You see, many years of camping takes you away from your yard. You purposely don’t buy plants and things that will die in your absence unless you want to hire others to take care of it. I chose the first. Why bother? Basically put, the yard still belonged to the previous owners AND I had allowed it to go downhill even further. Double demerit for a gardener/decorator type!
So summer approached with my trailer in my yard. And my weekends stuck at home. And me feeling like I had the flu all the time. I wasn’t in a good place emotionally. Unplanned depressing change can suffocate you, whipping out your hopes and dreams.
I did alot of concentrated praying during this time, prayer for healing, finding my way, whatever. I just prayed.

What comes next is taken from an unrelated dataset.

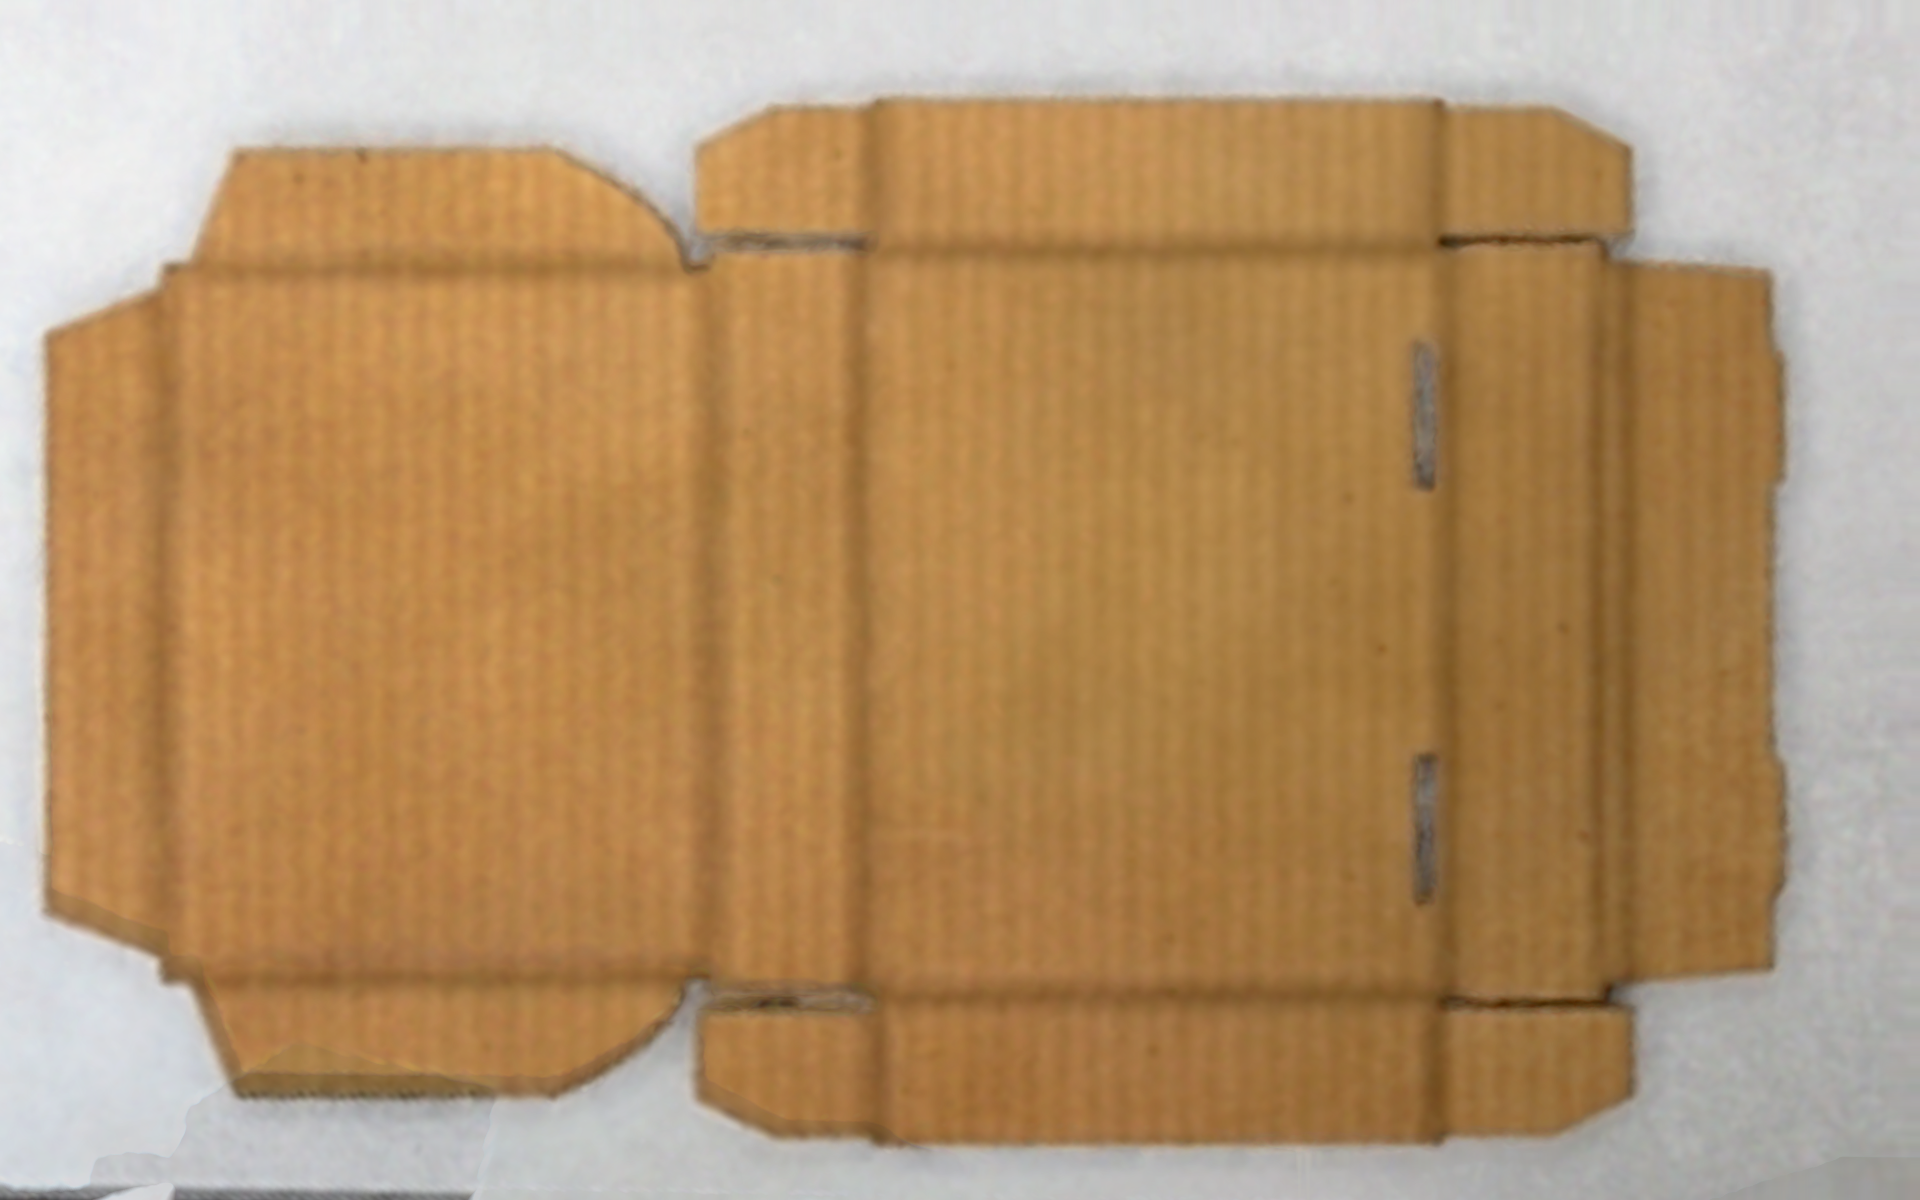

Here’s something else I tried. I had been feeling really ill one particular Sunday (my son was with his Dad), but something led me to get out of bed and get ready for church. I kept glancing at my watch full knowing this was a crazy idea. I was really ill and I would be running late if I tried. But for some odd reason I felt compelled to push myself and went for it. I got there only about 2 minutes late and I remember having to stay seated in the pew so I wouldn’t fall.
Know what the message was about that day? Healing. My stomach did a lurch.
And THEN to top that off, the pastor was inviting those desiring healing to come up front for prayer and oil ointment. Sorry, I don’t really know what to call this.
I thought I was going to be sick. My heart raced and my head went dizzy with panic and fear. I knew I’d NEVER forgive myself if I didn’t try this opportunity. I mean, it was like it was being handed to me on a sliver platter! But to go up THERE? In front of all so they’d all know how sick I really was? Augh…
Still unsure, I turned to the young girl beside me and said, “How do I do this? Do I just go up?” Tears sprung in her eyes and she nodded. And offered to come up with me. I accepted. So I held my breath, and walked up to the front with her, holding hands. I was in a mental daze. I couldn’t believe I was doing this. But oh my gosh… I was met with amazing support, shouts of Hallelujah, and just felt warmth around me. Trust me, this was totally out of my comfort zone. But I wanted it to work. And I wanted it bad.
The event was an amazing experience. After the ointment, well wishers came up to me, put their hands on me and prayed alongside me for healing. I have never felt such a rush of love quite like this in my entire life. I think I cried through the whole thing. I was just so touched.
And then it was done. And I went home. And waited. And hoped.
And know what? It didn’t work. I didn’t get better. Frustrated, I resumed to status quo and felt low all over again.
But I never stopped praying. I summed up that perhaps that would have been the easy way out when I was suppose to do something else myself. I had no idea. But I had to keep believing there was a reason I wasn’t granted my desire to be better overnight.
And I believe, there was a reason indeed.
Have you ever had something happen that changed your life overnight? How did you cope?